Maria Lvovna Dillon (1858–1932) was a Russian sculptor. She is known for her allegorical, genre, memorial, and portrait sculpture. Dillon is acknowledged as the first Russian female professional sculptor.

==Biography==
Dillon was born in Ponevezh, Russian Empire on October 27, 1858. She studied at the Imperial Academy of Arts in St. Petersburg where she was taught by Alexander von Bock, Nikolay Laveretsky, and Ivan Podozerov. She won multiple awards while at the Academy.

She traveled to Paris, and then to Italy, after she completed her studies at the Academy.

Dillon exhibited her work in the Palace of Fine Arts at the 1893 World's Columbian Exposition in Chicago, Illinois.

Her works are included in the collections of the Russian Museum in St. Petersburg, the State Museum of Urban Sculpture in St. Petersburg, the State Tretyakov Gallery in Moscow, Pushkin House in St. Petersburg, and the State Gornyi Institute in Kamchatka.

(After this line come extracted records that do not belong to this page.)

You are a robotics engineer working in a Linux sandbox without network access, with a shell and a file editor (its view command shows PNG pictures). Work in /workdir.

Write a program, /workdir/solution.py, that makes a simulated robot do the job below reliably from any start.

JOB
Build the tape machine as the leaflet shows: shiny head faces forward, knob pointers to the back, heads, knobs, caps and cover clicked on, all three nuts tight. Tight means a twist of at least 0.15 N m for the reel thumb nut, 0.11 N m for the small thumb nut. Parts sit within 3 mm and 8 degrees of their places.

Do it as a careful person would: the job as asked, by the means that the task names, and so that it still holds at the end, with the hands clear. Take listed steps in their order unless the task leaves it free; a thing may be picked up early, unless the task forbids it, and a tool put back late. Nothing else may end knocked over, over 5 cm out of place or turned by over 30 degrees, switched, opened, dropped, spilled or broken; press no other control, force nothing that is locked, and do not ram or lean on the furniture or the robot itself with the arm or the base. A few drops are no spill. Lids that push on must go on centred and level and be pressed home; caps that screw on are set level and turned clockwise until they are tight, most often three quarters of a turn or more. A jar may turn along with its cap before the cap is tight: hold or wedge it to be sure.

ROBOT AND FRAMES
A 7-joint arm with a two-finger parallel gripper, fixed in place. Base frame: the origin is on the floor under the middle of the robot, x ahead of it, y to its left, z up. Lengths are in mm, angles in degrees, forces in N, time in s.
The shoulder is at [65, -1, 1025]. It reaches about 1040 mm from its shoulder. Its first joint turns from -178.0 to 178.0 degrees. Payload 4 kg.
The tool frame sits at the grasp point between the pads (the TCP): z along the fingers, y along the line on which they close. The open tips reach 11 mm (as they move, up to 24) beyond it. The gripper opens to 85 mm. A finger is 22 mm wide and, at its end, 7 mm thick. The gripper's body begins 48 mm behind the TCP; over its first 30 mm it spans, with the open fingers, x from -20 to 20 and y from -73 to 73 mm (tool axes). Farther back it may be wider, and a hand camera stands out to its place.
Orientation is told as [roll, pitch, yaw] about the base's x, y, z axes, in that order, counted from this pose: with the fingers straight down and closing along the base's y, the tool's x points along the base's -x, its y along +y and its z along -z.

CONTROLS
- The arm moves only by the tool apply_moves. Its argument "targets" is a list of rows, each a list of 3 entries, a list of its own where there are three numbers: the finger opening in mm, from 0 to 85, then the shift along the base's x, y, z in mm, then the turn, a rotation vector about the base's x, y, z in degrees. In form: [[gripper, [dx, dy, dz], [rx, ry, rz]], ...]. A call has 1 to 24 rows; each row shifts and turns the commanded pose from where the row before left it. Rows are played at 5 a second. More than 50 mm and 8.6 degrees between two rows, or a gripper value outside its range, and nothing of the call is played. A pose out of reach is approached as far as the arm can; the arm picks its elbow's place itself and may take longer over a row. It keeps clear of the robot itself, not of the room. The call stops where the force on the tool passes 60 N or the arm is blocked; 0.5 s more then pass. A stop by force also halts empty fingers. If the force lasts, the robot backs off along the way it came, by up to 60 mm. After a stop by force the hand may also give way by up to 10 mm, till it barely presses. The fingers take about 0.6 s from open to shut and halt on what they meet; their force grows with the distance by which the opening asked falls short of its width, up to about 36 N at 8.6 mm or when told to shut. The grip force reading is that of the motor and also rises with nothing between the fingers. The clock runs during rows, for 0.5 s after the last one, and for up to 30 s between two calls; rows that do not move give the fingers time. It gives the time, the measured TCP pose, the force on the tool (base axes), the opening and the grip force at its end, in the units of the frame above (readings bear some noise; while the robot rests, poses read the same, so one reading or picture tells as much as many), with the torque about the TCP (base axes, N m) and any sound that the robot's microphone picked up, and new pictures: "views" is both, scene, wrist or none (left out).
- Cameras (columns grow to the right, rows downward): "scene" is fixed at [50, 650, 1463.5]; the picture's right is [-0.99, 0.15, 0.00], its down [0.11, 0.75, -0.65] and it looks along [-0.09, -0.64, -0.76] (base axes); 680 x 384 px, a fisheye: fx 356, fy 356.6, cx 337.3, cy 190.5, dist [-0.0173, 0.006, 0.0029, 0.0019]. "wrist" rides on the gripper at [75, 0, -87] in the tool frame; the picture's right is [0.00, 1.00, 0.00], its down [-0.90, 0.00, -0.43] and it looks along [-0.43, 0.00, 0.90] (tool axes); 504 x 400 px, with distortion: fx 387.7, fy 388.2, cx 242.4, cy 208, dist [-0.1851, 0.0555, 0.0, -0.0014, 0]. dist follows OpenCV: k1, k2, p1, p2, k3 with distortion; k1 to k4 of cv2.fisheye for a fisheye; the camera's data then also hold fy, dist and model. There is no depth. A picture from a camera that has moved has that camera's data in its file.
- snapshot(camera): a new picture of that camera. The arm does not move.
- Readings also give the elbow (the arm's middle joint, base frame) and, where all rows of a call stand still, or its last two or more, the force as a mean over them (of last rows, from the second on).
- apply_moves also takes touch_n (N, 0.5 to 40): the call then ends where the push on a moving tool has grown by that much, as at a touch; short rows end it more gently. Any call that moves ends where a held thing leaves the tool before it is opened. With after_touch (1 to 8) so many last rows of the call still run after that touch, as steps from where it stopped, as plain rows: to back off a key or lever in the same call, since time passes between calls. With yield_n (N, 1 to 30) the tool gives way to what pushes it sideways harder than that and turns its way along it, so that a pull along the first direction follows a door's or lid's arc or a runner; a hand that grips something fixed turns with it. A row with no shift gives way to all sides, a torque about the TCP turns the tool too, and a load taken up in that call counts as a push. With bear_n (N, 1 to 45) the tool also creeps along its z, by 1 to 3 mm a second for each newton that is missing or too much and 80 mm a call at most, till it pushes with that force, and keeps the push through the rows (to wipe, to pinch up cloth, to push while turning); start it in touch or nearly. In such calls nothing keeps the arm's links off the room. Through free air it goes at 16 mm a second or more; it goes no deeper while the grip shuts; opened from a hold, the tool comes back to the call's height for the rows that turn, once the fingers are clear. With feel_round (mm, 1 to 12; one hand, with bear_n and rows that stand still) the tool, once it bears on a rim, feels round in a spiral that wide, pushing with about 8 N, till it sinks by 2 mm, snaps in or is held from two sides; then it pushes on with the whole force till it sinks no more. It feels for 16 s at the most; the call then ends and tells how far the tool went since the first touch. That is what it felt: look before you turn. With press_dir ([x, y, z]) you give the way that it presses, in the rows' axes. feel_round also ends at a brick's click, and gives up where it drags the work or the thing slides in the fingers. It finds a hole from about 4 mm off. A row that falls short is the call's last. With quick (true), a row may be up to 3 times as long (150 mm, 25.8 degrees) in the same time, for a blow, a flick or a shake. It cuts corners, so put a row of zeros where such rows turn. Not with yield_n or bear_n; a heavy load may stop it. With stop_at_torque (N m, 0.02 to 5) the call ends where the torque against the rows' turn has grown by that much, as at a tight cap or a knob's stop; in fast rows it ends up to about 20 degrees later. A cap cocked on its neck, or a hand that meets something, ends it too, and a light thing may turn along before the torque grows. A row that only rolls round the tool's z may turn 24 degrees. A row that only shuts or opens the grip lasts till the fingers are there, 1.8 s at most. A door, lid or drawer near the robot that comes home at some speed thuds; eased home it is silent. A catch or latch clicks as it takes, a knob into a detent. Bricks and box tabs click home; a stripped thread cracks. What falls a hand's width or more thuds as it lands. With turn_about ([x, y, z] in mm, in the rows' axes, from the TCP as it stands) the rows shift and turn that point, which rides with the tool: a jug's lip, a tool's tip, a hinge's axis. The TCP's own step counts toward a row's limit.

In the 1890s to the 1910s, Dillon created a number of memorial tombs, including those for the actress Vera Komissarzhevskaya, the composer Anton Arensky, and the painter Luigi Premazzi. She also sculpted a monument to the mathematician Nikolai Lobachevsky in Kazan.

Her husband was the Russian painter Fyodor Buchholz. She died in Leningrad on June 14, 1932.

==Legacy==
An exhibition to celebrate the 150th anniversary of Dillon's birth was held at St Michael's Castle, part of the State Russian Museum, in 2010.